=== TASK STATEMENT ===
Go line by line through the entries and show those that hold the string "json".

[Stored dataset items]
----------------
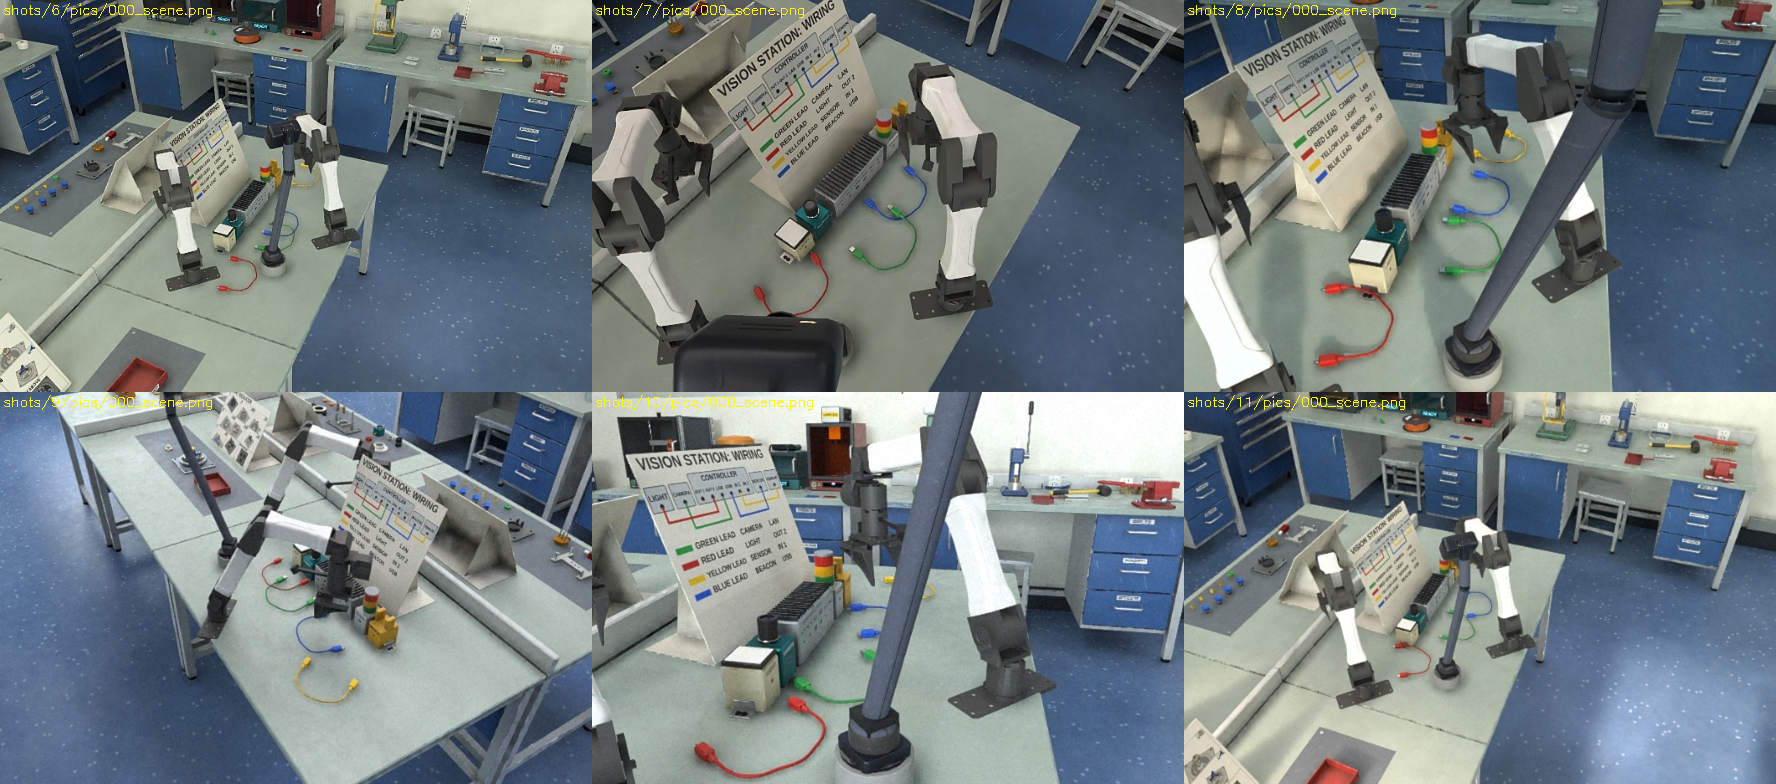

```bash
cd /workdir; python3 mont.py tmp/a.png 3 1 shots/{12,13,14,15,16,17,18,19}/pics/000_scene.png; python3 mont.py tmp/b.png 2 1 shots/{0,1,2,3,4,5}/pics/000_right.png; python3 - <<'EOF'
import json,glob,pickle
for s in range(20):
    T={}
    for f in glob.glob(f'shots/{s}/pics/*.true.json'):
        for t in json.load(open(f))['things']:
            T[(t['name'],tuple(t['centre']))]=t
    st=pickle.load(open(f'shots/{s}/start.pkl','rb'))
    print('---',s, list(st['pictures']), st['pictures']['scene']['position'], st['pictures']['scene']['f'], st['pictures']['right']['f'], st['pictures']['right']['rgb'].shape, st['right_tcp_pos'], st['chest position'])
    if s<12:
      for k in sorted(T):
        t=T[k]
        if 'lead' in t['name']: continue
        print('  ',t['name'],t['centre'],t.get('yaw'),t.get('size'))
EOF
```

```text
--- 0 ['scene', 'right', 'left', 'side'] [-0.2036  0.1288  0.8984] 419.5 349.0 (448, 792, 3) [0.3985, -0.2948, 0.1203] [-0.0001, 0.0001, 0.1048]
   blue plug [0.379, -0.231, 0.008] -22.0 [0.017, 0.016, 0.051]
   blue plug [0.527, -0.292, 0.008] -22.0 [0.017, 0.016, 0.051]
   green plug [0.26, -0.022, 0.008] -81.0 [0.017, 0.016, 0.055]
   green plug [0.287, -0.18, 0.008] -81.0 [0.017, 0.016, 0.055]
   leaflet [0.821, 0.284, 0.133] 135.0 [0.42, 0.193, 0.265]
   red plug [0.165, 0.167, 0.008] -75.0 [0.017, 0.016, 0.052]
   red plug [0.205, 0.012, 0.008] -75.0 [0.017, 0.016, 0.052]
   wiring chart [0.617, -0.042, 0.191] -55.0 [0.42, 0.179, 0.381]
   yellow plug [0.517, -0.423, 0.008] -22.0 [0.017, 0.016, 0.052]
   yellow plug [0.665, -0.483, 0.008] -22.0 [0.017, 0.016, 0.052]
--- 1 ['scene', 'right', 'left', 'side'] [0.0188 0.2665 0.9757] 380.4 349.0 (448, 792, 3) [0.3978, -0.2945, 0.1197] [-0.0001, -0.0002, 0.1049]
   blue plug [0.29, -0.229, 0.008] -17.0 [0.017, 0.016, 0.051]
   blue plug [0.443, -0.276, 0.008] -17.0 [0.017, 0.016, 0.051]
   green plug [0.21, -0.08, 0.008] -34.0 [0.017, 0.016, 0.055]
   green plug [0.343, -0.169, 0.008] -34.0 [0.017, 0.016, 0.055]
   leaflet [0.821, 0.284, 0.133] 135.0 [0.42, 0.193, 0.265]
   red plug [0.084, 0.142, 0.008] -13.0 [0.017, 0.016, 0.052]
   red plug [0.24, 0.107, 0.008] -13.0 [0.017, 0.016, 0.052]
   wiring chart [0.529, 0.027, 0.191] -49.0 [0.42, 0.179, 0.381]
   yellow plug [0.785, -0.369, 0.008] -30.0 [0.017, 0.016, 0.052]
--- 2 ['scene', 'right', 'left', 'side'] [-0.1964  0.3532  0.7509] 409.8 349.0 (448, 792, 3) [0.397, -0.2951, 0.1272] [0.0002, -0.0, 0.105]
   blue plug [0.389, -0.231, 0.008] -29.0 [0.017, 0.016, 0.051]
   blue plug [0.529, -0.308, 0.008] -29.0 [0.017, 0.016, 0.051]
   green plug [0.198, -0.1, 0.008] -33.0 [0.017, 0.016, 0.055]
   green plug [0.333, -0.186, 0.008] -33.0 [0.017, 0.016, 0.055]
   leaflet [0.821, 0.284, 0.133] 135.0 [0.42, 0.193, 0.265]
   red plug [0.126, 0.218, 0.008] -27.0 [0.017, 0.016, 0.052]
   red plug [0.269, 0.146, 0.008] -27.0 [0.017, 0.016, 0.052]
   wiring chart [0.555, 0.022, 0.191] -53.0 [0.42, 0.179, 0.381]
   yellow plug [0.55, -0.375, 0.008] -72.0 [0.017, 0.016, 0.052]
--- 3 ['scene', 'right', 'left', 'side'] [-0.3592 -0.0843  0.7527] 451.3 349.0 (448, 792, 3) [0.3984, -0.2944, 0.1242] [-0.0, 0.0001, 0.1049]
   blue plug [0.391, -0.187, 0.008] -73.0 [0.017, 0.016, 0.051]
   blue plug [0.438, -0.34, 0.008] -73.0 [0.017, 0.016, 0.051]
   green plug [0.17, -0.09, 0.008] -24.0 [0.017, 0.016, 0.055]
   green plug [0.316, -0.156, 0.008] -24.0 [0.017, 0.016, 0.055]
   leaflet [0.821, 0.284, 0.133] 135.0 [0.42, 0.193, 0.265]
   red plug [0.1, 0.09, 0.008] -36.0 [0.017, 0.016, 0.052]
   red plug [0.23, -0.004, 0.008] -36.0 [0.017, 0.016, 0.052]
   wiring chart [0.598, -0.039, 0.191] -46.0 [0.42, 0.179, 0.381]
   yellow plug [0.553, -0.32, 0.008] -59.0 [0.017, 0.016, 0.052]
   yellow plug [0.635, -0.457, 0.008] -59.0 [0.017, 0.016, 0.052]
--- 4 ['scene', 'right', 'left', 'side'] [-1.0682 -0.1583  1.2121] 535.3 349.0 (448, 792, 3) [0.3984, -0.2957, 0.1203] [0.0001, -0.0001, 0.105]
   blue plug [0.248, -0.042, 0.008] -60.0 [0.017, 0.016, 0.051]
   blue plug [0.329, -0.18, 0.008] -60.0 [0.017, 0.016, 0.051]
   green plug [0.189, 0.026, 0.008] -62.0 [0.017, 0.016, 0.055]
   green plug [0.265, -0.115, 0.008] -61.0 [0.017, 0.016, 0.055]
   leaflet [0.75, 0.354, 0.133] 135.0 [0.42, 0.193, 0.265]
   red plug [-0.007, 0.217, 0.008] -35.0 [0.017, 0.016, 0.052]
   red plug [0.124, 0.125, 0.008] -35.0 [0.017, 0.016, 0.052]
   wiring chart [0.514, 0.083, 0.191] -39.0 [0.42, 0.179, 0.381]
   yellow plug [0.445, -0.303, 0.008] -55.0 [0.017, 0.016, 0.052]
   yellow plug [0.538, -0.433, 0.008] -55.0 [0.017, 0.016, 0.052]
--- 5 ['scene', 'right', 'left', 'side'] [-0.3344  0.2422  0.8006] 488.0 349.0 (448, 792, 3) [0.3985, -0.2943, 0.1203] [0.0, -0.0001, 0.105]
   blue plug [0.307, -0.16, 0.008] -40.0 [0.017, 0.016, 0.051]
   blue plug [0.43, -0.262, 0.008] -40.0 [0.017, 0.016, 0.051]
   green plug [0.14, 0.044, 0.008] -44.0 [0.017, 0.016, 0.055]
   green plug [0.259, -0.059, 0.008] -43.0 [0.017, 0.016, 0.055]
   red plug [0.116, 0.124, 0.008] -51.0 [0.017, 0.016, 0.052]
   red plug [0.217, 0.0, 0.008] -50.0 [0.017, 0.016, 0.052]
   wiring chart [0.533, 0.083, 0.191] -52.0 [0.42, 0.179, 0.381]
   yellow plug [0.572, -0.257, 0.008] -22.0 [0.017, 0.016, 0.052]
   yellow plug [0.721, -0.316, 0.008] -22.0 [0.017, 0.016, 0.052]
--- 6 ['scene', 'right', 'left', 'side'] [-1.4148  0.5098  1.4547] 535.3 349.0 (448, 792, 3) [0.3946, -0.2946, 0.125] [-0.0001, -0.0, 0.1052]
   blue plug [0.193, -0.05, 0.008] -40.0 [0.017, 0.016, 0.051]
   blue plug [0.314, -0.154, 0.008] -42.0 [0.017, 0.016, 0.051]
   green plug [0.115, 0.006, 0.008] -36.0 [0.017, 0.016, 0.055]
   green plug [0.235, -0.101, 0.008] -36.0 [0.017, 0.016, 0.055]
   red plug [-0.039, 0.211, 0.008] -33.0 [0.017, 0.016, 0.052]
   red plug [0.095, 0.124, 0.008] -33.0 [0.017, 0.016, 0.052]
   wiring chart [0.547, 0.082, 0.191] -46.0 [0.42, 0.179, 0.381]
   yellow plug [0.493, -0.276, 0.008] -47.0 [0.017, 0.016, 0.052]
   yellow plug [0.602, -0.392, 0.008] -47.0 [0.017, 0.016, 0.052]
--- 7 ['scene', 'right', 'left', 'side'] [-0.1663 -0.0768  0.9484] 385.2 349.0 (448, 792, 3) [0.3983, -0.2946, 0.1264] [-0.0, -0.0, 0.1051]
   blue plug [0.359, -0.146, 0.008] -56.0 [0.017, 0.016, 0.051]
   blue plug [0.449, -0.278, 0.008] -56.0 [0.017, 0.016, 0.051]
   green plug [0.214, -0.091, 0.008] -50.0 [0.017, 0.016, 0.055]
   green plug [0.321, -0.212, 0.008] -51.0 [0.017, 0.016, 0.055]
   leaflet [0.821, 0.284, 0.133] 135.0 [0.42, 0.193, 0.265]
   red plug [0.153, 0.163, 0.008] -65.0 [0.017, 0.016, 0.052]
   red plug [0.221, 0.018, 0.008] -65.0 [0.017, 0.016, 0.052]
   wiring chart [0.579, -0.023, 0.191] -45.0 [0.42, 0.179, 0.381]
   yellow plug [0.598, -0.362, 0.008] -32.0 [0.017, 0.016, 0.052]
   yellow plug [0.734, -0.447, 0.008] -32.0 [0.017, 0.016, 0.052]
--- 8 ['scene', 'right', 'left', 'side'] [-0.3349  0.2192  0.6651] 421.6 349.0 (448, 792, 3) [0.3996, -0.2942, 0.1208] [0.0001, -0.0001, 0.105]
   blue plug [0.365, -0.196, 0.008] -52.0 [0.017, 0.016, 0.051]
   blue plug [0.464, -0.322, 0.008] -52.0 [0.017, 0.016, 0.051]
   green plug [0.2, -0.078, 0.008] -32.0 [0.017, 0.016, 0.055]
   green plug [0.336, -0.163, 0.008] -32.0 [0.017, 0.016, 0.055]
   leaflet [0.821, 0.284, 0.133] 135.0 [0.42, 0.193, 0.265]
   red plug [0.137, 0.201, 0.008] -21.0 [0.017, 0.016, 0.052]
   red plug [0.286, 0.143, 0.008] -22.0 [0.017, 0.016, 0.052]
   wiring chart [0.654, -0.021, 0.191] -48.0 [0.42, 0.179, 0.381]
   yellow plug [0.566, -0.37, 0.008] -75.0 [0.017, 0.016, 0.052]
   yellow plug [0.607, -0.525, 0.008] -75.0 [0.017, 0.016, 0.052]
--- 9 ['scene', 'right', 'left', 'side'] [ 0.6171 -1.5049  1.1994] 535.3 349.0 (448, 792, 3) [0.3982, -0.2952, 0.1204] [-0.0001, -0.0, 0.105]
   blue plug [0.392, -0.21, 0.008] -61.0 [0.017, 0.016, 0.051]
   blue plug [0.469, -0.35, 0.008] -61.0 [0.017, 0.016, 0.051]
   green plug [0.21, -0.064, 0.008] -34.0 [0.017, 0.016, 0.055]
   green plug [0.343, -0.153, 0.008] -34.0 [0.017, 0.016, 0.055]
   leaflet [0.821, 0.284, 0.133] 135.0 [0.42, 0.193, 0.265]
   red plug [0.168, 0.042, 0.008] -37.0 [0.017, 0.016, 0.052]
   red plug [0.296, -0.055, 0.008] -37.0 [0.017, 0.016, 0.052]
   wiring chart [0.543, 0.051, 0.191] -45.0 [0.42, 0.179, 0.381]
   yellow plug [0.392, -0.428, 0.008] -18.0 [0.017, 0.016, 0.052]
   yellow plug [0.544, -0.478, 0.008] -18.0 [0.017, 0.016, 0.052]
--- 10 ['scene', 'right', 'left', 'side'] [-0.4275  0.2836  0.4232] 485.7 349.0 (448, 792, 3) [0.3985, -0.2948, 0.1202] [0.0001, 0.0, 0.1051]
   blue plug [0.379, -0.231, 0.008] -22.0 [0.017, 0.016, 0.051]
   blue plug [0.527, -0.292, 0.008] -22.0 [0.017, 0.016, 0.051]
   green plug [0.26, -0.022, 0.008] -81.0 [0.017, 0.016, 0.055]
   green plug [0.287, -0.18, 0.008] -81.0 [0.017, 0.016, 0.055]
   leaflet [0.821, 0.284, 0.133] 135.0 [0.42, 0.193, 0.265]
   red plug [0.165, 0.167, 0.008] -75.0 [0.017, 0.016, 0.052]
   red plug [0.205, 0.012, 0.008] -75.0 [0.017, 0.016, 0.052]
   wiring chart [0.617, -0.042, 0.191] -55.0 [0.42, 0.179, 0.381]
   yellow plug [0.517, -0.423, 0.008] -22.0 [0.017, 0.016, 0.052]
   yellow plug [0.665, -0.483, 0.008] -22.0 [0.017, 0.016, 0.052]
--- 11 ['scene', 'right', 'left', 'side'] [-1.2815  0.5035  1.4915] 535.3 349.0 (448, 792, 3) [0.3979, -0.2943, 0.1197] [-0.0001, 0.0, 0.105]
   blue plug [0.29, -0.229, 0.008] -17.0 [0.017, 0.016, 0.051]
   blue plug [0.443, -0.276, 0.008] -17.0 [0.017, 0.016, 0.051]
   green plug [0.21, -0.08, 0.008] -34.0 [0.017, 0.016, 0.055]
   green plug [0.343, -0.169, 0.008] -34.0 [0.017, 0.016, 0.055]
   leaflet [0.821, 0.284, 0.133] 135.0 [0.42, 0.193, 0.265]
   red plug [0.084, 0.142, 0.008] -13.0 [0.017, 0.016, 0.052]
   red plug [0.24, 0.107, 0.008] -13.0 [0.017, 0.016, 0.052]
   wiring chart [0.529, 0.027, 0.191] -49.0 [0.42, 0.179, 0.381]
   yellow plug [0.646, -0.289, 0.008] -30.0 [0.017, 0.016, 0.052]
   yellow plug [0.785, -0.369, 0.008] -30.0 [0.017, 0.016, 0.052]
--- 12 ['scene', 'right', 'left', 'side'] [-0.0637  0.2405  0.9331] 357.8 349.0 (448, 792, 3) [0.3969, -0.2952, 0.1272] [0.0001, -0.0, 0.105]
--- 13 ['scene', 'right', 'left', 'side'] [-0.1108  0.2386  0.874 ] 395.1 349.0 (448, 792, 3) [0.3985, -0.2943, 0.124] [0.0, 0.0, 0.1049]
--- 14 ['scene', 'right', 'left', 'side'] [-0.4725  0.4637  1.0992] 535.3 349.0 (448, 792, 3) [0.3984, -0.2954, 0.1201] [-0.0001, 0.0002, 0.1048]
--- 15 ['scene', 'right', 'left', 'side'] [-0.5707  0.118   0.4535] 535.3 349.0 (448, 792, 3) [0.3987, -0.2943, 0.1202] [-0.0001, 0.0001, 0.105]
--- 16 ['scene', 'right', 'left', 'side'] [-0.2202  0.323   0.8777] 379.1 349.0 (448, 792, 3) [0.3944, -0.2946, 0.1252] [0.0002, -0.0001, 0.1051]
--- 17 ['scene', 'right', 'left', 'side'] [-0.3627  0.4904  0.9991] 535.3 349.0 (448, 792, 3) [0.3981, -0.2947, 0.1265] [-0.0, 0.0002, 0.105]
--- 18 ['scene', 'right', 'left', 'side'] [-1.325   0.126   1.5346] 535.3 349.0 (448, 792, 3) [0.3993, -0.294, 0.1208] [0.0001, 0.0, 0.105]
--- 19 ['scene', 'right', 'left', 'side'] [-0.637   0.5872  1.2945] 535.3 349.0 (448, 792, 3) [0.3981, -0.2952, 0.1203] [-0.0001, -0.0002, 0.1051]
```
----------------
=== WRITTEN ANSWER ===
import json,glob,pickle
    for f in glob.glob(f'shots/{s}/pics/*.true.json'):
        for t in json.load(open(f))['things']:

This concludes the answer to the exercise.